Great strides in industrial capabilities during the Great War meant a wealth of knowledge and progress in the engineering community. For instance, following the devastating Mississippi flood of 1927, the longest system of levees and floodways would be built by the Corps of Engineers, the lessons detailed in The Military Engineer. As SAME members shared knowledge and best practices, the possibilities for what could be achieved climbed higher. Major public works projects like the San Francisco Bay Bridge and Hoover Dam, which would have been unthinkable only years before, began to take shape, fueled by this new potential for collaboration.

Signed in 1933, the New Deal legislation ushered in public works projects across the country, providing needed investment into the economy and putting people to work amid the Great Depression. From 1933 to 1935, a total of $3.3 billion (equal to $63 billion today) was spent to build more than 35,000 projects, many of which were very large, including bridges, airports, dams, hospitals, schools, and roads.

Hoover Dam, completed in 1936, is arguably the most well-known of infrastructure projects of this period. Though construction work started in 1931, the project put over 21,000 people to work during its duration.

The 1930s were a golden age of infrastructure investment, and the Golden Gate Bridge one of those enduring landmarks of the period. Construction on the famous suspension bridge began in 1933 and was finished in 1937. Just a few miles down the San Francisco Bay, the Oakland-San Francisco Bay Bridge, larger and with more vehicular traffic, opened in 1936. SAME member Ralph Tudor, in fact, after whom the Society’s Tudor Medal (for outstanding contributions to engineering by a Young Member) is named, was intimately involved in the planning, design and construction of the Bay Bridge, and wrote about it in TME.

Other notable public works projects of the 1930s include Grand Coulee Dam, Lincoln Tunnel, locks and dams on the Upper Mississippi River, and the Overseas Highway, connecting Key West to the Florida mainland.

Some 75 years later, in the Great Recession period (2008-2010), infrastructure investment by the federal government on a significant scale returned in order to spur economic activity and put people back to work.

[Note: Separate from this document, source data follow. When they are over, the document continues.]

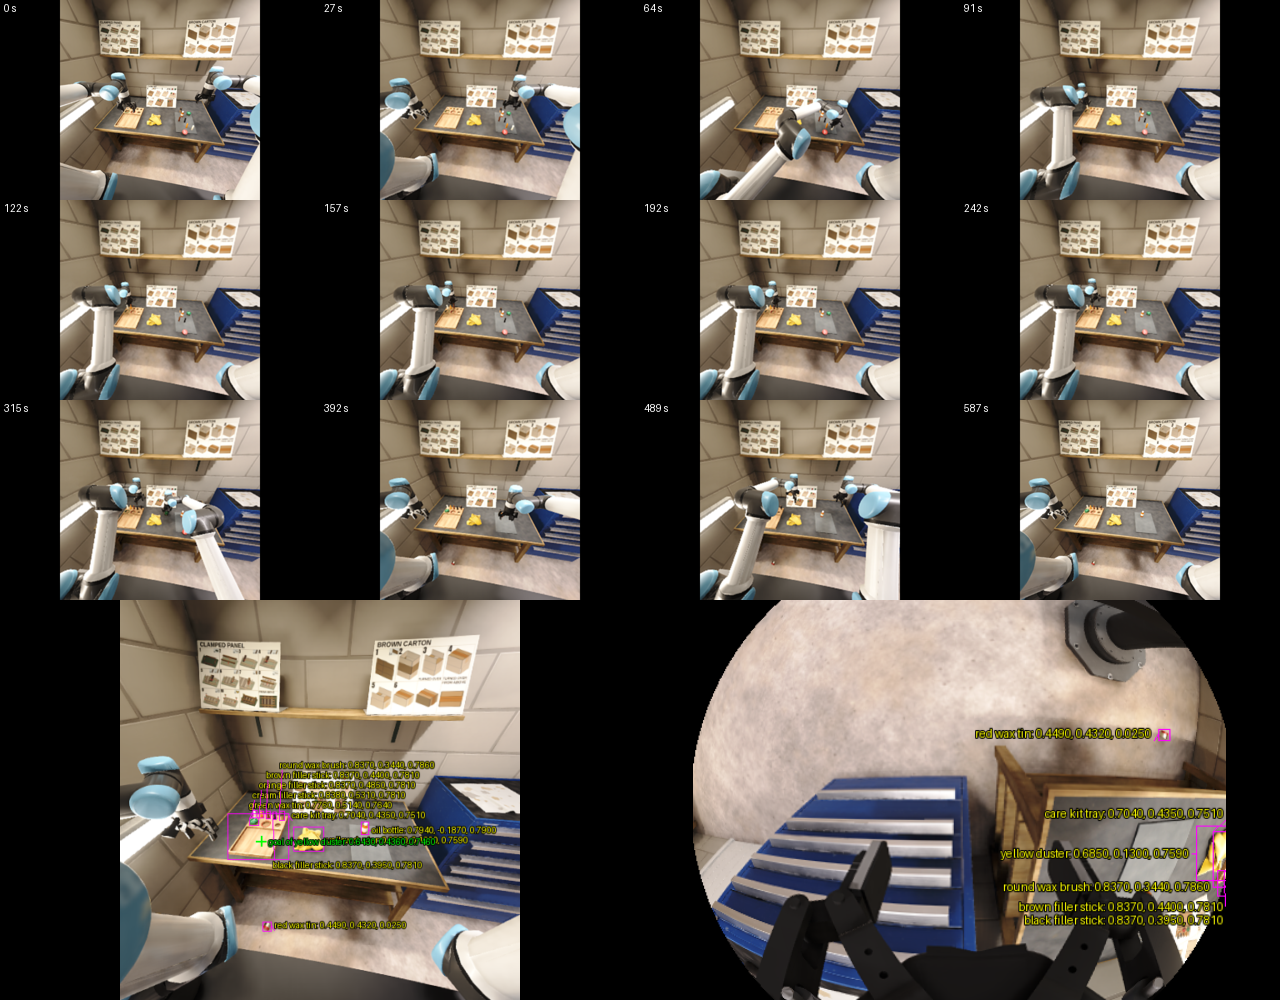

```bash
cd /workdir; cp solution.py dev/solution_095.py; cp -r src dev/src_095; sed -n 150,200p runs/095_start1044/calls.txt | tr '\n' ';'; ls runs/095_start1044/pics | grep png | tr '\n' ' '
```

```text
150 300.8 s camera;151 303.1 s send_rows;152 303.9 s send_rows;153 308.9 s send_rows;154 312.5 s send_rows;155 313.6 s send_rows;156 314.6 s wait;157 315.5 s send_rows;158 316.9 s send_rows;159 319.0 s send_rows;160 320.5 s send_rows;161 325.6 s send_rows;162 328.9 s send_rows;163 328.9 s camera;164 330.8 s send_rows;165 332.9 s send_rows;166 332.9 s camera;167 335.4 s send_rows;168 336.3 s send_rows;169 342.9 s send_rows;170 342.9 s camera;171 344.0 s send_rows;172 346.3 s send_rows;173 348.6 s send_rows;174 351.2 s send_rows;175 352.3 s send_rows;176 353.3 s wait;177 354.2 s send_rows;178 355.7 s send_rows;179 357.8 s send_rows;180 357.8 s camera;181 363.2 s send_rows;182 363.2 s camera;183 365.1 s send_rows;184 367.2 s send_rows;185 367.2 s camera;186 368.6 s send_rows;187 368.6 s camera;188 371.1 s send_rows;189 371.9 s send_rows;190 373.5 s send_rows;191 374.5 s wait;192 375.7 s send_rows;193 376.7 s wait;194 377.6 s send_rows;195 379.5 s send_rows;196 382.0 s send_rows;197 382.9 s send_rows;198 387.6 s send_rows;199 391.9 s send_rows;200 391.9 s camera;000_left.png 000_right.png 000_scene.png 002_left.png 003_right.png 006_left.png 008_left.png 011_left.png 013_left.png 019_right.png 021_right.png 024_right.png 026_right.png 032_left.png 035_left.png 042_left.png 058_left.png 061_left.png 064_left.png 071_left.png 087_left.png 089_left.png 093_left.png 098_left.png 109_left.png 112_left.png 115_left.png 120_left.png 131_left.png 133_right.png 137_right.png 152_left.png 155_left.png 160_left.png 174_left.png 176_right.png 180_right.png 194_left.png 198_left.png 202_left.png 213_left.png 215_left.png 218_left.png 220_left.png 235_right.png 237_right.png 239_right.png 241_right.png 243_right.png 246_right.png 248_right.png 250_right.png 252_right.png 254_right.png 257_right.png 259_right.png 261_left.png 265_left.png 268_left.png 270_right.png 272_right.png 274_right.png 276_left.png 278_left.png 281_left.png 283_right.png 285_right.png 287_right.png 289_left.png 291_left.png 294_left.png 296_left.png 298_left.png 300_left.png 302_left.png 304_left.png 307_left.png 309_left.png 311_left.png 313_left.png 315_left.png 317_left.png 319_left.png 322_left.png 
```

Many federal agencies that are engaged with SAME, including the U.S. Army Corps of Engineers and General Services Administration, had significant increases in workload and requirements and turned to the A/E/C industry to execute the work. The American Recovery & Reinvestment Act, signed in February 2009, included over $105 billion in transportation, water, environment, and public lands projects. Hundreds of SAME Sustaining Member companies supported the Recovery Act spending; and the investment also drew many companies into the federal sector, increasing the overall capacity of the available engineering community supporting national security-related infrastructure challenges.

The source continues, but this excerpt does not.